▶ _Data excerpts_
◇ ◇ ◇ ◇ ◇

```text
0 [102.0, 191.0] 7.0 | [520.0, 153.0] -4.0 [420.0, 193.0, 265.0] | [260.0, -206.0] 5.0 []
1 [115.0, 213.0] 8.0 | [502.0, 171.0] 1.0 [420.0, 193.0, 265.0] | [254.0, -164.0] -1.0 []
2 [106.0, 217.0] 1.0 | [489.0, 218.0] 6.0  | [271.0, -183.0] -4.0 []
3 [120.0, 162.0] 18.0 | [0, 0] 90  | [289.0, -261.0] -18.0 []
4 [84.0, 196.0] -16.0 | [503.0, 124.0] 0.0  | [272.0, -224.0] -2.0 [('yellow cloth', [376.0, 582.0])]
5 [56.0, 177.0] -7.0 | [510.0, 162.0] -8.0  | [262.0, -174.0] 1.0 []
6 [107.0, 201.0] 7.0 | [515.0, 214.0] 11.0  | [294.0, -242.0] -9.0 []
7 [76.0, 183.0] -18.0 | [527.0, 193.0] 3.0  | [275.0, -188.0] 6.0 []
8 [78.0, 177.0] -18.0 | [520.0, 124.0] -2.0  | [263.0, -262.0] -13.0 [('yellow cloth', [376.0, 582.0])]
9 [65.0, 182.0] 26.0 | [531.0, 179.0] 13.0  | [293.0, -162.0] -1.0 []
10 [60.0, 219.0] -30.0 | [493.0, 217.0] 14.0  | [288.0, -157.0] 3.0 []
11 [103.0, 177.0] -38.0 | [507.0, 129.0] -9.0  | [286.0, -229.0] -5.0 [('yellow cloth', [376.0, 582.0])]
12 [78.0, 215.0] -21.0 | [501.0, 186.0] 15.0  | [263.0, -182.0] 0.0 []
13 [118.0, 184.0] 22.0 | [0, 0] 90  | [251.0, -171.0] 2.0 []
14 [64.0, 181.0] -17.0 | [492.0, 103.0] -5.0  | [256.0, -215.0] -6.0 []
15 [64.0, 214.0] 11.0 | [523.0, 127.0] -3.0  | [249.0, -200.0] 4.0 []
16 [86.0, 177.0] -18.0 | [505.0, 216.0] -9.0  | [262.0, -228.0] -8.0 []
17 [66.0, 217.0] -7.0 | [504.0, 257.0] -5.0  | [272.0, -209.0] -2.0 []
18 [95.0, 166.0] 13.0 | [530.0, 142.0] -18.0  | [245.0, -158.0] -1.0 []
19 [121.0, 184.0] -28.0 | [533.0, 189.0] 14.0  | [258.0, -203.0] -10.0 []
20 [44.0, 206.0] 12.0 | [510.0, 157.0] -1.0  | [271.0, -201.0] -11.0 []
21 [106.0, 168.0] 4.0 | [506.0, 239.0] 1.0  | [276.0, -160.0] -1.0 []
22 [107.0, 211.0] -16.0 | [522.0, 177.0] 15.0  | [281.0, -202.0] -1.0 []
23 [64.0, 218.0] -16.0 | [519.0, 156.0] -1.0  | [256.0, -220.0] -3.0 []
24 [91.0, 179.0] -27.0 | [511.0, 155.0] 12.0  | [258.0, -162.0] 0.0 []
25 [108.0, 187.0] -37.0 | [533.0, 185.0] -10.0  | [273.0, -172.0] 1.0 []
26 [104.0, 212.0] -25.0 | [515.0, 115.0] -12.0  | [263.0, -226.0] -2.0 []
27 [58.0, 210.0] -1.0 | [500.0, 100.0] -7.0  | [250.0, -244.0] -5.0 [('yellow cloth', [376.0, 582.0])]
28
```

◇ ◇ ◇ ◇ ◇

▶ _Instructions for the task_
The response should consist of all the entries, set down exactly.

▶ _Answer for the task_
```text
0 [102.0, 191.0] 7.0 | [520.0, 153.0] -4.0 [420.0, 193.0, 265.0] | [260.0, -206.0] 5.0 []
1 [115.0, 213.0] 8.0 | [502.0, 171.0] 1.0 [420.0, 193.0, 265.0] | [254.0, -164.0] -1.0 []
2 [106.0, 217.0] 1.0 | [489.0, 218.0] 6.0  | [271.0, -183.0] -4.0 []
3 [120.0, 162.0] 18.0 | [0, 0] 90  | [289.0, -261.0] -18.0 []
4 [84.0, 196.0] -16.0 | [503.0, 124.0] 0.0  | [272.0, -224.0] -2.0 [('yellow cloth', [376.0, 582.0])]
5 [56.0, 177.0] -7.0 | [510.0, 162.0] -8.0  | [262.0, -174.0] 1.0 []
6 [107.0, 201.0] 7.0 | [515.0, 214.0] 11.0  | [294.0, -242.0] -9.0 []
7 [76.0, 183.0] -18.0 | [527.0, 193.0] 3.0  | [275.0, -188.0] 6.0 []
8 [78.0, 177.0] -18.0 | [520.0, 124.0] -2.0  | [263.0, -262.0] -13.0 [('yellow cloth', [376.0, 582.0])]
9 [65.0, 182.0] 26.0 | [531.0, 179.0] 13.0  | [293.0, -162.0] -1.0 []
10 [60.0, 219.0] -30.0 | [493.0, 217.0] 14.0  | [288.0, -157.0] 3.0 []
11 [103.0, 177.0] -38.0 | [507.0, 129.0] -9.0  | [286.0, -229.0] -5.0 [('yellow cloth', [376.0, 582.0])]
12 [78.0, 215.0] -21.0 | [501.0, 186.0] 15.0  | [263.0, -182.0] 0.0 []
13 [118.0, 184.0] 22.0 | [0, 0] 90  | [251.0, -171.0] 2.0 []
14 [64.0, 181.0] -17.0 | [492.0, 103.0] -5.0  | [256.0, -215.0] -6.0 []
15 [64.0, 214.0] 11.0 | [523.0, 127.0] -3.0  | [249.0, -200.0] 4.0 []
16 [86.0, 177.0] -18.0 | [505.0, 216.0] -9.0  | [262.0, -228.0] -8.0 []
17 [66.0, 217.0] -7.0 | [504.0, 257.0] -5.0  | [272.0, -209.0] -2.0 []
18 [95.0, 166.0] 13.0 | [530.0, 142.0] -18.0  | [245.0, -158.0] -1.0 []
19 [121.0, 184.0] -28.0 | [533.0, 189.0] 14.0  | [258.0, -203.0] -10.0 []
20 [44.0, 206.0] 12.0 | [510.0, 157.0] -1.0  | [271.0, -201.0] -11.0 []
21 [106.0, 168.0] 4.0 | [506.0, 239.0] 1.0  | [276.0, -160.0] -1.0 []
22 [107.0, 211.0] -16.0 | [522.0, 177.0] 15.0  | [281.0, -202.0] -1.0 []
23 [64.0, 218.0] -16.0 | [519.0, 156.0] -1.0  | [256.0, -220.0] -3.0 []
24 [91.0, 179.0] -27.0 | [511.0, 155.0] 12.0  | [258.0, -162.0] 0.0 []
25 [108.0, 187.0] -37.0 | [533.0, 185.0] -10.0  | [273.0, -172.0] 1.0 []
26 [104.0, 212.0] -25.0 | [515.0, 115.0] -12.0  | [263.0, -226.0] -2.0 []
27 [58.0, 210.0] -1.0 | [500.0, 100.0] -7.0  | [250.0, -244.0] -5.0 [('yellow cloth', [376.0, 582.0])]
28
```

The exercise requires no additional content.